Revenons maintenant au choix fait par Louise concernant son futur. J'avoue avoir également eu quelques difficultés concernant ce dernier lors de mon premier visionnage car il me paraissait un peu insensé. Après le second visionnage, je me suis plus posé la question de savoir s'il s'agissait d'un choix plus cruel que celui de laisser Hannah devenir un souvenir qui n'a jamais existé. Finalement, dans les deux cas, la fille de Louise est condamnée en quelque sorte. Louise prend donc la décision de donner vie à ce souvenir, décision que tout le monde n'aurait pas prise, notamment Ian, qui va d'ailleurs quitter Louise après que celle-ci lui révèle qu'elle savait depuis le départ que leur fille tomberait malade. Peut être espérait-elle que le futur ne se produise pas ? Après tout, les possibilités sont multiples et il serait même triste de réaliser que tout est tailler dans le marbre, que tout est déterminé à l'avance et que le libre arbitre n'est qu'une illusion. Cela expliquerait pourquoi elle pleure lorsqu'on lui annonce que sa fille a une maladie incurable qui causera sa perte : à partir de ce moment, le réel se réalise et l'espoir meurt. Cependant, la scène où Louise explique à sa fille pourquoi Ian est parti semble remettre en cause cette théorie car Hannah n'a pas encore était diagnostiquée à ce moment. Si l'on se réfère à la séquence d'ouverture, dans laquelle on voit Hannah se faire ausculter, cette dernière semble, en effet, être d'un âge plus avancé. Du coup, la question demeure ouverte. Quant à la maladie "très rare", il est fort à penser qu'elle soit liée au fait que Louise se soit retrouvée derrière la vitre, c'est-à-dire du côté des heptapodes, où l'atmosphère semble différente de celle de la Terre.
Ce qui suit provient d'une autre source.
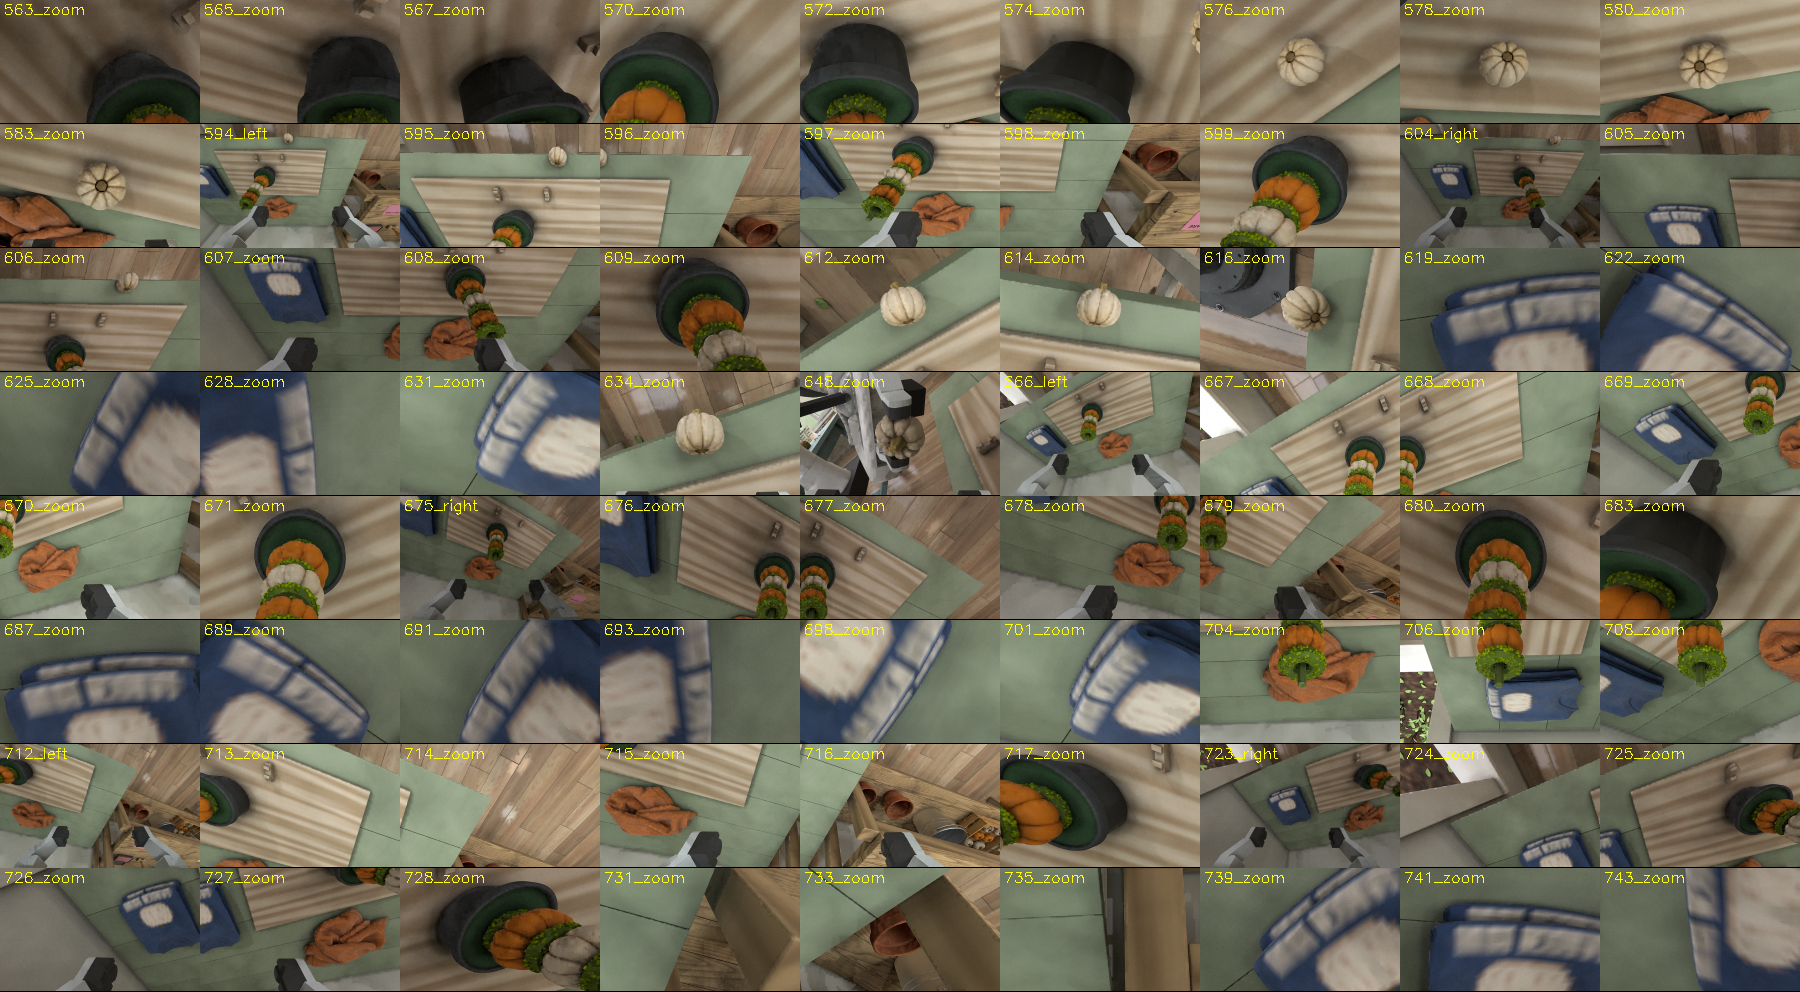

Ou peut être que toutes ces questions ne sont pas pertinentes aux yeux des heptapodes (à supposer qu'ils en ont). Ma condition d'être humain me pousse à vouloir expliquer ces différents points en ayant pour repère le postulat qu'il y ait le passé, le présent et le futur. Pris sous un prisme différent, ces questions peuvent se résoudre tout autrement. Le fait que les heptapodes perçoivent le temps de façon non linéaire implique que tout se passe simultanément, que le passé, le présent et le futur se confondent. Cela n'empêche pas pour autant aux aliens de se repérer dans le temps (leur venu sur Terre vise à prévenir un conflit qui n'éclatera que dans des milliers d'années) mais tend à nuancer le propos tenant au voyage temporel évoqué plus haut mais également celui tenant au choix, ou plutôt au non choix, qu'avait Louise concernant sa fille. En d'autres termes, les flash qui ont fait suite au premier contact se superposent aux événements qui sont narrés dans le film. Ce n'est qu'au fur et à mesure que Louise va développer la capacité d'interaction avec ce qui est, de son point de vue, son futur, capacité qu'elle va finir par maîtriser à la fin du film lors de la scène du gala : "Louise a l'arme. Utilise l'arme. (...) Louise voit l'avenir. L'arme ouvre le temps" lui révèle l'heptapode baptisé Costello. Et c'est en étant pour la première fois dans les bras d'Ian qu'elle réalise que ce qu'elle a vu ne peut être changé. La réplique "j'avais oublié comme c'est bon d'être dans tes bras" confirme, selon moi, cela et renvoie à celle qui ouvre le film : "j'avais cru que c'était le début de ton [Hannah] histoire. La mémoire est une chose bien étrange. Elle ne fonctionne pas comme je le croyais". Tout serait taillé dans le marbre alors ? Peut être bien. Il est difficile d'en avoir le cœur net. Le temps est-il aussi subjectif que ce l'on dit ? Pas si sûr. J'ai tendance à rejoindre la réponse proposée par Arrival ("nous vivons sous l'influence du temps, sous sa disposition") mais cela tient à l'appréciation de chacun.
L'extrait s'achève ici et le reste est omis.